A California court ruled in Apple's favor, imposing a ban on the sale of Galaxy Tab 10.1 tablets in the country until the end of the proceedings. In a similar lawsuit filed by the Americans in a Dutch court, there were 10 points of claims, of which the judge dismissed 9, accepting only the accusation of copying the interface design. But this turned out to be quite enough to suspend sales of the new Samsung device in the Netherlands.

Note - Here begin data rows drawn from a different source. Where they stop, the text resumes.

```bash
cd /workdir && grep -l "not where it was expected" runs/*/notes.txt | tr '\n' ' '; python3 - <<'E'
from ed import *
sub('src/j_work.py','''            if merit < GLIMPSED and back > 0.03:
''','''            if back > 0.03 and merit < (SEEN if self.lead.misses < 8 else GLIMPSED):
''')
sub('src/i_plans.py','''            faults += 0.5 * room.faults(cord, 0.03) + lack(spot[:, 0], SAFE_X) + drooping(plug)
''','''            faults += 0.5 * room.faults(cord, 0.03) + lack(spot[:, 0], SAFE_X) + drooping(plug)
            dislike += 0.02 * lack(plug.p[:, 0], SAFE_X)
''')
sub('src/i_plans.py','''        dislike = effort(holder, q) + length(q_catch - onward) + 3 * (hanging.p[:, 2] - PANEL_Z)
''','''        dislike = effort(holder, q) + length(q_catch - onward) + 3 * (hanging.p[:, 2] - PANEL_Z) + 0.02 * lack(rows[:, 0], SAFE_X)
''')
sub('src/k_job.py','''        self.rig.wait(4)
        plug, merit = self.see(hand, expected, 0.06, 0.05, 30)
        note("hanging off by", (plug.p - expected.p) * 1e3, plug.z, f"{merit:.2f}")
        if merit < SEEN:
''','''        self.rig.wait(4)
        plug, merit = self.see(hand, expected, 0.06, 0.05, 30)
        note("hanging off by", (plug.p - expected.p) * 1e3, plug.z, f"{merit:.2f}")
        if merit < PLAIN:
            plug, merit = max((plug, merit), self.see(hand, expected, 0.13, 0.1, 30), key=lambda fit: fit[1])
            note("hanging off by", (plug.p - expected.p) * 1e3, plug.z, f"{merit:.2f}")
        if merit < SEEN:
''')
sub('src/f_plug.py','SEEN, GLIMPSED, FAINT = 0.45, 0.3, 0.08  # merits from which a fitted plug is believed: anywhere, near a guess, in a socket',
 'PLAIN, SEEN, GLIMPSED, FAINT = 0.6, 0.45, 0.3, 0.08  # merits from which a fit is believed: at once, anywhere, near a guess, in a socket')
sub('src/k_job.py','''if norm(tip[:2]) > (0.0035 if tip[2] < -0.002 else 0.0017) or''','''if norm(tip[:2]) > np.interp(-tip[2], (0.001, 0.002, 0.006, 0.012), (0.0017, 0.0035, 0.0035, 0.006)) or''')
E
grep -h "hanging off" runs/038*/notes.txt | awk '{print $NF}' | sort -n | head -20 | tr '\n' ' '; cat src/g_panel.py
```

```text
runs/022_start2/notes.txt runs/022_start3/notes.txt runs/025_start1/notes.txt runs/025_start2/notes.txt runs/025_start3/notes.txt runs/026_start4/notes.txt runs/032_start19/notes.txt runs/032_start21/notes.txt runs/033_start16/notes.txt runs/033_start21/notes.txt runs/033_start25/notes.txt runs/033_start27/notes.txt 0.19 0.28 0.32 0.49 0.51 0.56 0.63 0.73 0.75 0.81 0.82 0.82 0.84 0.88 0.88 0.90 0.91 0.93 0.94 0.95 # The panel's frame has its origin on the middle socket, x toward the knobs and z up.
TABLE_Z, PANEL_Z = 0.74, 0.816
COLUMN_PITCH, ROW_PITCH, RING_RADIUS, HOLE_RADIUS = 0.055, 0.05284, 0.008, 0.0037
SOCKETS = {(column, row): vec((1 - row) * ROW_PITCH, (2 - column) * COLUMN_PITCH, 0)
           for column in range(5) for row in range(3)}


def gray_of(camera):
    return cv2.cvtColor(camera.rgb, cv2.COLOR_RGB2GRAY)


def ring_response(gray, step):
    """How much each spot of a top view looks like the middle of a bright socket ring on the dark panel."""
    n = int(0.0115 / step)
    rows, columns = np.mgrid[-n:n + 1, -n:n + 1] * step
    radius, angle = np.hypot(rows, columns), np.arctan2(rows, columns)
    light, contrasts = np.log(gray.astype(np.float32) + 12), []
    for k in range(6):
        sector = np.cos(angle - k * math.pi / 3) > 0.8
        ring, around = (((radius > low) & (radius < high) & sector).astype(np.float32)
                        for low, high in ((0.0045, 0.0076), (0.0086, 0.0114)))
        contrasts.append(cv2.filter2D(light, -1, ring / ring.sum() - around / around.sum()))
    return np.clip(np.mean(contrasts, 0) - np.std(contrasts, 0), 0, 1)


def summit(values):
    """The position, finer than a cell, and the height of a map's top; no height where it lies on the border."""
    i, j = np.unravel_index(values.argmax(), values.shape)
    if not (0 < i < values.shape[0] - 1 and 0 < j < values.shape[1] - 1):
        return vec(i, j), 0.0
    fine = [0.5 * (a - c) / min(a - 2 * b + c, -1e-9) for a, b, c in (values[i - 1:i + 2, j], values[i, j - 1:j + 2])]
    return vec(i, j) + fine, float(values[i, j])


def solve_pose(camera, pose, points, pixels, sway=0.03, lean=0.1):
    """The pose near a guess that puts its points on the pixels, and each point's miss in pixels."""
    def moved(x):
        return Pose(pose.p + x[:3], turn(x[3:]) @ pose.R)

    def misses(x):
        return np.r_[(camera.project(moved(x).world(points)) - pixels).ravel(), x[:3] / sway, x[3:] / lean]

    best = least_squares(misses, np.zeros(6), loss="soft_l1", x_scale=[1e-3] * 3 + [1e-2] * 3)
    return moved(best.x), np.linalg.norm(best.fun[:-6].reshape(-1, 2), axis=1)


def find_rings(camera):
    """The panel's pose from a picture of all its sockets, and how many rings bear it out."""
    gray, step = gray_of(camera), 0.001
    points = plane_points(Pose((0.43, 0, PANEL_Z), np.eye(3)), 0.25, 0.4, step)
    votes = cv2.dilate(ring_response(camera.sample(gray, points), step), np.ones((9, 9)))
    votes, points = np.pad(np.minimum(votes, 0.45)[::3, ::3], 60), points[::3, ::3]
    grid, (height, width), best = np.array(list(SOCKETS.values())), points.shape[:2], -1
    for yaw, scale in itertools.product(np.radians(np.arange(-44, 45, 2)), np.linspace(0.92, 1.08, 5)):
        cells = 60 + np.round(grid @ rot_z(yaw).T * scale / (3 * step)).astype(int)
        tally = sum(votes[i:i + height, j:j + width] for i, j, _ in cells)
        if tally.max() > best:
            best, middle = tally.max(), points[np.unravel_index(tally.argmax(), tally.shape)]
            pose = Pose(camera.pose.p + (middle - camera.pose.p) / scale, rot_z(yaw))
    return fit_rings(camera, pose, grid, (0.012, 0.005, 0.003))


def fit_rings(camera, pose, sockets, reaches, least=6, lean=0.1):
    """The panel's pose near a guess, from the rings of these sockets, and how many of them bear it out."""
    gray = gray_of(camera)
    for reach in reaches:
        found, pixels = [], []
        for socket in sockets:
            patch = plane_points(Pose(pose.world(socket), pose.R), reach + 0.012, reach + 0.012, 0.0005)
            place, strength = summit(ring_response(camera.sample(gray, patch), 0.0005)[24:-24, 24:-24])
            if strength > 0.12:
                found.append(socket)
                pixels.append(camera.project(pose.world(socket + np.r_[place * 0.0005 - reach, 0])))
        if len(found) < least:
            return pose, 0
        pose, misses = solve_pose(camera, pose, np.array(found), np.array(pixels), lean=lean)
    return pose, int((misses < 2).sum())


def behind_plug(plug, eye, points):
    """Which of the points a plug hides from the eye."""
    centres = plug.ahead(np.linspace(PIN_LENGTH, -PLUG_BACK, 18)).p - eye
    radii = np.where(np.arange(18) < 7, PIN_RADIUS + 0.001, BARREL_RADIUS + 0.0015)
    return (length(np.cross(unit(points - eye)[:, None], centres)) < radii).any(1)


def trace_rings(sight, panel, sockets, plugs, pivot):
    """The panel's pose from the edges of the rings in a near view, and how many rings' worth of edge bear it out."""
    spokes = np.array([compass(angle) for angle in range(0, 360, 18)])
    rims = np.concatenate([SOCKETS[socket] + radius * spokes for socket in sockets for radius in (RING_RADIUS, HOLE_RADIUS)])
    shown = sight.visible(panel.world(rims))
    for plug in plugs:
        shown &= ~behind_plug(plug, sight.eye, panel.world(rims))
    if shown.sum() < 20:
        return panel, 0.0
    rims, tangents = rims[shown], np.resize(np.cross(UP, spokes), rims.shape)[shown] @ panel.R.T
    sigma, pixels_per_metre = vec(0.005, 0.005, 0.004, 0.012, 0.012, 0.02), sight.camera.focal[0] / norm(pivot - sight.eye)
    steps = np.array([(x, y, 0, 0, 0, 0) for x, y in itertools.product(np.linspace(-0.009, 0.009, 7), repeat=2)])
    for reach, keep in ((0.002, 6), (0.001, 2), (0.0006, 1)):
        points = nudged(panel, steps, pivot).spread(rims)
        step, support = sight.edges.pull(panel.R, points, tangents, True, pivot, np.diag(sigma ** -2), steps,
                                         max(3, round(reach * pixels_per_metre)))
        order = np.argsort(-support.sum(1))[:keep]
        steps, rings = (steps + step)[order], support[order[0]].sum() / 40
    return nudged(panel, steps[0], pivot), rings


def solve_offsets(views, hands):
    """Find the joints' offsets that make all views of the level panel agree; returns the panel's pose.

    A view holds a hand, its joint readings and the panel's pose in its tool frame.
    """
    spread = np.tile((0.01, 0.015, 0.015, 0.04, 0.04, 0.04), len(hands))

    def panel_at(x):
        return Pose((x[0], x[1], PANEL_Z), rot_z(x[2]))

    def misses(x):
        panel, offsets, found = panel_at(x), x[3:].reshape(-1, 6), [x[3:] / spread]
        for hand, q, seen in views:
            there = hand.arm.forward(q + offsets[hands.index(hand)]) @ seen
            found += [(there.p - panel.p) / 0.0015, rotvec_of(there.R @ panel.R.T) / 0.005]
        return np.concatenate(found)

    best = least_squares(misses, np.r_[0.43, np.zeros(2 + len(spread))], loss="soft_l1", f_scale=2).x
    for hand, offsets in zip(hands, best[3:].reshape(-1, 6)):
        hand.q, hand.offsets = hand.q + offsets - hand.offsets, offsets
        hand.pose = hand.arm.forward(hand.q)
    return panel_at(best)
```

Colin Briss, judge of the English Supreme Court ruled that Samsung did not violate any British laws and ordered Apple to post a statement on the English version of the website. The Englishman summed up his decision in the sense that Samsung is not at all as cool as Apple, so no one is misled by its appearance, as Apple claims. Shortly after this decision, a court in Düsseldorf, Germany, confirmed that the ban on Galaxy Tab 7.7 sales, already in force in Germany, should remain in effect. Moreover, it should be extended to all 27 states of the European Union. Curiously, sales of the much more popular Galaxy Tab 10 continue in this country.